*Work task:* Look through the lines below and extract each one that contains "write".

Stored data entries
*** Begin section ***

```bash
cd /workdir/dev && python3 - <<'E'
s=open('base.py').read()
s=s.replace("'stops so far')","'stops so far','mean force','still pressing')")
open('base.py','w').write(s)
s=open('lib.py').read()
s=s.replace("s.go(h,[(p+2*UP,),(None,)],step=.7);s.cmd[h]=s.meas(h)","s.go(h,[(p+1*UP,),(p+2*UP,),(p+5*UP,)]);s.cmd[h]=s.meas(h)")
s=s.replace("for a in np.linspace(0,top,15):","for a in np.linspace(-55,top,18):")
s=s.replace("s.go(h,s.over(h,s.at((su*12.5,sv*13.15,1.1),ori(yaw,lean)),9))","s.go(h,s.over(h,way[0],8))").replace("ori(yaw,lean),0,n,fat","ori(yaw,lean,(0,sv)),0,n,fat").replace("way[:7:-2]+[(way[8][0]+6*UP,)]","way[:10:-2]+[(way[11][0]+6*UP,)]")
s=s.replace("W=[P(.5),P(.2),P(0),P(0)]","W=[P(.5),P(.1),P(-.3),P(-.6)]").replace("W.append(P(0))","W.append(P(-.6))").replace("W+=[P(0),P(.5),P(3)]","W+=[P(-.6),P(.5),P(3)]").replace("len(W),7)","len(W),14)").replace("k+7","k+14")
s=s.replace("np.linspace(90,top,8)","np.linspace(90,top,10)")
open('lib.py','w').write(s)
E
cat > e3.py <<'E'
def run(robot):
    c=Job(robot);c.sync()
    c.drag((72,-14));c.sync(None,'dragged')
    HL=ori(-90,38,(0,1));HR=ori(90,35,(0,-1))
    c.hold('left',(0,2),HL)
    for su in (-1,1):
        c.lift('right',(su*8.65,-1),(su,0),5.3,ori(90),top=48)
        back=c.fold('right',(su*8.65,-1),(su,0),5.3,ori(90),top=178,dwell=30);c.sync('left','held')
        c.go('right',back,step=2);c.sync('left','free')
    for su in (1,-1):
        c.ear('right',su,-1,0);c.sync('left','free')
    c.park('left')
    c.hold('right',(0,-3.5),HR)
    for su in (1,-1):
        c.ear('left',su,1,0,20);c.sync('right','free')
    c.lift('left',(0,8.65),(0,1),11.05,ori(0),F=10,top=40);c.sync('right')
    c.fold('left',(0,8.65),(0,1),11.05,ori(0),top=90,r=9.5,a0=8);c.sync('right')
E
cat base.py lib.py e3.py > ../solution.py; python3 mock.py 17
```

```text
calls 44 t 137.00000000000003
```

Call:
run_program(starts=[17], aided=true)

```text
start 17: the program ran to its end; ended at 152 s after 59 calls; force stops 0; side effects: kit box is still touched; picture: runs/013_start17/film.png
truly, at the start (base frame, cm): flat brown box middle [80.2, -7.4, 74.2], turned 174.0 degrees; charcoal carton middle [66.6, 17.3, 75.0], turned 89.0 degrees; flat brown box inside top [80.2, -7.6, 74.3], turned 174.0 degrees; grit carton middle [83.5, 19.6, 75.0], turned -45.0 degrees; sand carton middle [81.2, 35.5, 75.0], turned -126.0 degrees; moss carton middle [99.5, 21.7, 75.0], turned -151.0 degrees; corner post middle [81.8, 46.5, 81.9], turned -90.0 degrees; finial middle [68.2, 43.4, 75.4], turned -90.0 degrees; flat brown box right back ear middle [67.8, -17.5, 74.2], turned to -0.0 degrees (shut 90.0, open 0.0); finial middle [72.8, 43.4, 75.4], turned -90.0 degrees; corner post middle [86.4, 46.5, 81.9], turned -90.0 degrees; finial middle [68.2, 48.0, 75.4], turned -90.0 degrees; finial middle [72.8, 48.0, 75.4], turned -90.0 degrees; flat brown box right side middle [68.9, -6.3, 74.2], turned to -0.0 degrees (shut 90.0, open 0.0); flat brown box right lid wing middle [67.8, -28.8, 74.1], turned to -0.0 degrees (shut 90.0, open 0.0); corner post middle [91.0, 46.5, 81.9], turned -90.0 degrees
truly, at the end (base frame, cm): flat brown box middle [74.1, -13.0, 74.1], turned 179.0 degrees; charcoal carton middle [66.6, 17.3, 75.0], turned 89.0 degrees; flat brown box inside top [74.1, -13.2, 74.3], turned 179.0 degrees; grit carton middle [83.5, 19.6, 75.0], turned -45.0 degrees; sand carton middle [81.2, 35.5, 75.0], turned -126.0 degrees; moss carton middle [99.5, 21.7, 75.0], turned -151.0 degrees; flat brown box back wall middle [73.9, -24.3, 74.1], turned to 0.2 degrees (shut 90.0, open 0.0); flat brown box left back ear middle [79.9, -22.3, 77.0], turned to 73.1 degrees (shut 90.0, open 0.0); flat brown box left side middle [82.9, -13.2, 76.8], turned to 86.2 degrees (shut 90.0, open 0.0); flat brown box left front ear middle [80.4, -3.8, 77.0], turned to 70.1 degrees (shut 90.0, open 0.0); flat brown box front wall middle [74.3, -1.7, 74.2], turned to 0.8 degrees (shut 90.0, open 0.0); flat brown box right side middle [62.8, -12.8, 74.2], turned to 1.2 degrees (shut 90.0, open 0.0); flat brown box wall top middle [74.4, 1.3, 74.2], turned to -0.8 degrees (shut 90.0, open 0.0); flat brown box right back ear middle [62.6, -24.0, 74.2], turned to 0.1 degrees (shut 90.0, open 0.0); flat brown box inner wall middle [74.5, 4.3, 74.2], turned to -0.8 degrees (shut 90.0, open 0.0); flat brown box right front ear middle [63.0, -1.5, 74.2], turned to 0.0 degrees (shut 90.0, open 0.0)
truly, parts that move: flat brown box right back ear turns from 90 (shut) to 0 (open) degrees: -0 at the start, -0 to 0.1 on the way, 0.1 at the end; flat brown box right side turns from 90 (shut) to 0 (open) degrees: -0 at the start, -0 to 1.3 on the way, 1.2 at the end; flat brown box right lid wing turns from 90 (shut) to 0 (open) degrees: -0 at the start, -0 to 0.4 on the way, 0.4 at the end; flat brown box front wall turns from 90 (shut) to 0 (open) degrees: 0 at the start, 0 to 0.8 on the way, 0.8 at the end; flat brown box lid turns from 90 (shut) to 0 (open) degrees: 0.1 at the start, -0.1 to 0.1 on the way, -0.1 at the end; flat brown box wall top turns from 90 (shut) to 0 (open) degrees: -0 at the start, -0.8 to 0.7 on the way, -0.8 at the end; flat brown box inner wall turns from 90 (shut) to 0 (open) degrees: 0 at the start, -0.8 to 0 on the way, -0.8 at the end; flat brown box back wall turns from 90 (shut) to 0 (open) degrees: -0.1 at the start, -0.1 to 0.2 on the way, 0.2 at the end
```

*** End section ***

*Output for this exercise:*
open('base.py','w').write(s)
open('lib.py','w').write(s)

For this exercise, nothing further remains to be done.